Today, the official U.S. Treasury debt stands at a shocking $13 trillion, or 100 percent of the (declining) total wealth created in the United States each year (GDP). But total federal debt amounts to an almost unimaginable $56 trillion, or 4.3 times GDP.

Notwithstanding this precarious state of affairs, the government intends to spend trillions more dollars on wealth-consuming entitlement projects such as education, health care, auto sales, and the pursuit of fruitless wars in Iraq and Afghanistan.

America still has the largest economy in the world, but that doesn’t mean that it is the richest. Although Americans enjoy one of the world’s highest standards of living, they are also its largest debtors.
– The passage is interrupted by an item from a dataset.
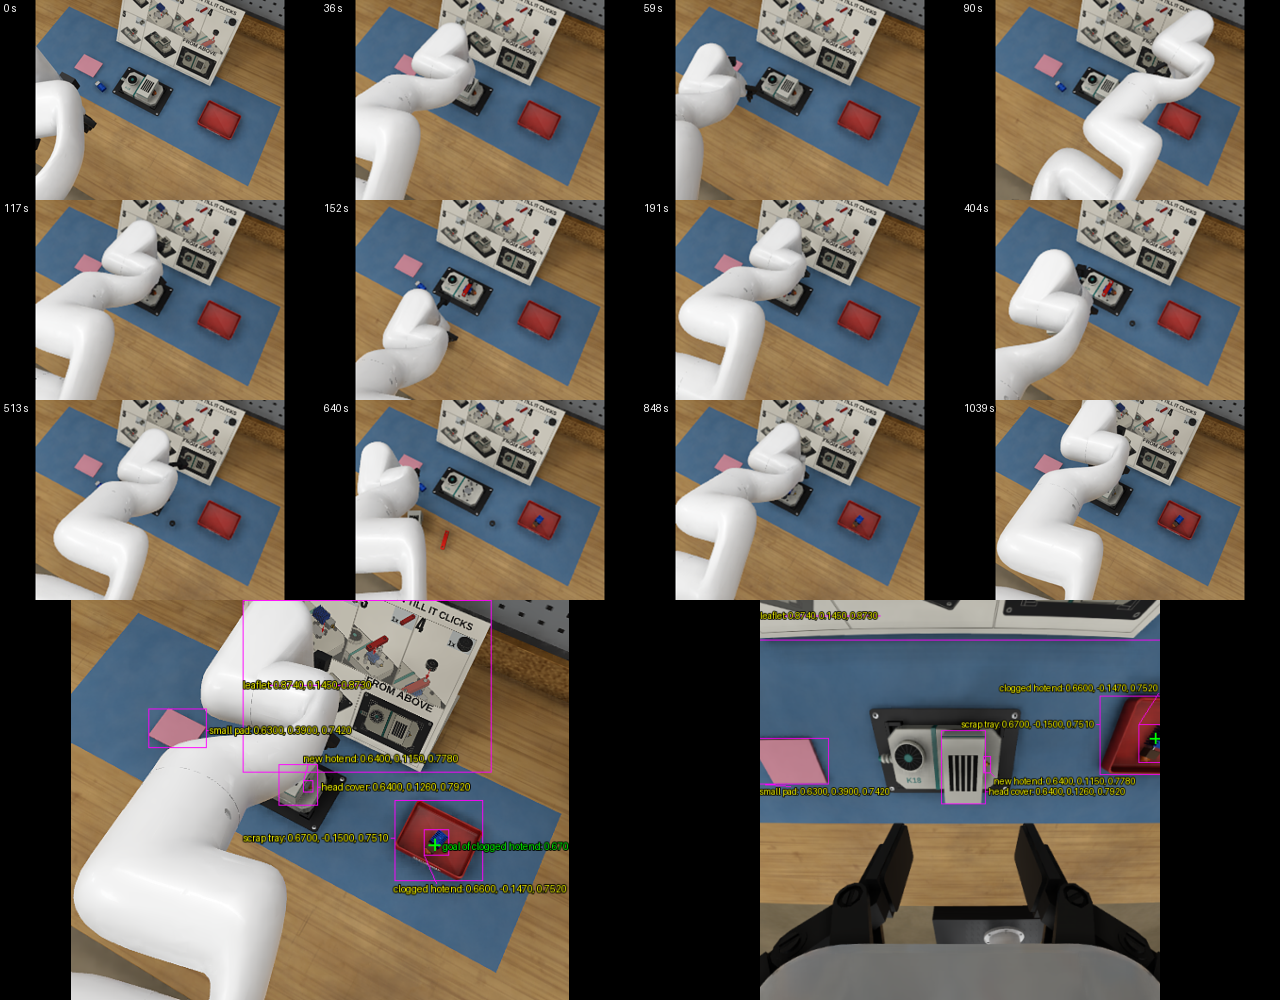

As a result of the debt, which is subtracted from output, the worldwide rank of U.S. GDP is not first, as most would expect, but fifteenth!

For many years, two factors have prevented rank-and-file Americans from perceiving the weakness of our economic foundation. First, the international reserve status enjoyed by the U.S. dollar has delayed severe price erosion and allowed Americans to buy imports at a falsely advantageous price. Second, American living standards have long been heavily financed from abroad, most notably today by China.

The Chinese have recently expressed grave concerns about depreciation of their dollar-denominated assets and openly challenged the reserve status of the dollar. As Chinese support is vital to our currency’s continued viability, these threats are bound to exert downward pressure on the price of the dollar. In short, China is increasingly unwilling to finance America’s falsely high standard of living. If the Chinese pull out, where else can the U.S. turn?

Last week, in response to questions about the sustainability of Washington’s spending spree, Tim Geithner uttered one of the more ambiguous phrases ever from a sitting Treasury Secretary, saying, “the government will have to do what the government has to do.??? His comments went unexplained and could have referred to massive future tax increases. More ominously, they could have hinted any measure from an extended “bank holiday,??? to currency exchange controls, or even to a massive devaluation of the U.S. dollar (similar to the 75 percent devaluation instigated by Franklin Roosevelt in 1934).

Increasingly, it appears that the government is aware that its reckless expenditures will be financed less by foreigners and increasingly by current, and more importantly future, U.S. taxpayers – and potentially by a severe devaluation of the dollar.

It does not take a student of architecture to grasp that America’s very structure is becoming more and more vulnerable to the shifting sands of economic policy being made in foreign capitals, and blowing upon our shores.